Put on gloves; remove the catheter

A nurse is caring for a client who is experiencing fluid volume deficit. Which signs should the nurse document as part of the assessment that correlates with a fluid volume deficit? Select all that apply.

Reduced skin turgor Decreased blood pressure Decreased urine output Increased pulse rate

A nurse is administering a blood transfusion for a patient following surgery. During the transfusion, the patient displays signs of dyspnea, dry cough, and pulmonary edema. What would be the nurse's priority actions related to these symptoms?

Slow or stop the infusion; monitor vital signs, notify the health care provider, place the patient in upright position with feet dependent.

A nurse is administering a blood transfusion to a client. After 15 minutes, the client reports difficulty breathing. What is the first action by the nurse?

Stop the transfusion and infuse normal saline using a new administration set.

Which statement most accurately describes the process of osmosis?

Water moves from an area of lower solute concentration to an area of higher solute concentration.

The primary extracellular electrolytes are:

sodium, chloride, and bicarbonate.

An infant is brought to the emergency room with dehydration due to vomiting. After several failed attempts to start an IV, the nurse observes a scalp vein. When accessing the scalp vein, the nurse should use:

winged infusion needle

While in the dining room at the hospital, the nurse notes a client has forceful coughs. Which actions would the nurse take to assist this client? Select all that apply.

Allow the client to cough. Assess for a weak, ineffective cough.

A client with a diagnosis of colon cancer has opted for a treatment plan that will include several rounds of chemotherapy. What vascular access device is most likely to meet this client's needs?
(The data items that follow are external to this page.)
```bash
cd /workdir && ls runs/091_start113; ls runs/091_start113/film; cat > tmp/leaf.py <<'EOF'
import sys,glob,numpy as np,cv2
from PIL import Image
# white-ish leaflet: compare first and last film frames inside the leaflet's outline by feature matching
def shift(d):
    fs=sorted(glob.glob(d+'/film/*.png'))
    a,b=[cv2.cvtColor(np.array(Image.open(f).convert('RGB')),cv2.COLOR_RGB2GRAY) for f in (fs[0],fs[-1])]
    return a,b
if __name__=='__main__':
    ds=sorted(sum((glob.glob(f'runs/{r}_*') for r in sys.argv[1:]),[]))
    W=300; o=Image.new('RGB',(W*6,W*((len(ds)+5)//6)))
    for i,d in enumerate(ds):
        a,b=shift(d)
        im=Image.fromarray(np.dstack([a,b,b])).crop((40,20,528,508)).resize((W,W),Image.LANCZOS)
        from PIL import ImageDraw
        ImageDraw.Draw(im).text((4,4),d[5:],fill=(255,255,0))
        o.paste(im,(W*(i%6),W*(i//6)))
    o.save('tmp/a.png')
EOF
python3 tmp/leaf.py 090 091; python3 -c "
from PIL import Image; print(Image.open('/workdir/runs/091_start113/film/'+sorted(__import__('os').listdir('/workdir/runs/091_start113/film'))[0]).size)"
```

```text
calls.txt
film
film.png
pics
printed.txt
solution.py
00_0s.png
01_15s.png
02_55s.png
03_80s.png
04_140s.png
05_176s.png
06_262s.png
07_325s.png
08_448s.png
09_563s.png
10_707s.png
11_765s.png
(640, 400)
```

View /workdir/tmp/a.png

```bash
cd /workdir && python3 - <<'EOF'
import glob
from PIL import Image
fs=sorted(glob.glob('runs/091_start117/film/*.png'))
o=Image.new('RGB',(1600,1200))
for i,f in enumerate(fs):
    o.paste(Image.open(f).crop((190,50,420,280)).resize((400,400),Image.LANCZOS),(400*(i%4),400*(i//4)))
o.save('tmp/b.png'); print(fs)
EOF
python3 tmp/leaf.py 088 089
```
An implanted central venous access device (CVAD)

A nurse is flushing a patient's peripheral venous access device. The nurse finds that the access site is leaking fluid during flushing. What would be the nurse's priority intervention in this situation?

Remove the IV from the site and start at another location.

The client is being discharged and has a prescription to have the PICC (peripherally inserted central catheter) discontinued prior to discharge. The nurse has checked the chart. The PICC has been inserted in the client's arm to the 30 cm mark. What interventions would the nurse include when discontinuing the PICC? Select all that apply.

Remove the catheter slowly, keeping the catheter parallel to the client's skin. Measure the catheter and ensure 30 cm of the catheter has been removed.

Arterial blood gases have been drawn on the client. The nurse reviews the results. • pH is 7.31 • PaO2 92 mm Hg • PaCO2 50 mm Hg • HCO3 28 mEq/L (mmol/L) How will the nurse interpret these ABG results? Select all that apply.

Respiratory Acidosis Partial Compensation

Upon assessment of a client's peripheral intravenous site, the nurse notices the area is red and warm. The client complains of pain when the nurse gently palpates the area. These signs and symptoms are indicative of:

phlebitis

A nurse is changing a client's peripheral venous access dressing. The nurse finds that the site is bleeding and oozing. Which type of dressing should the nurse use for this client?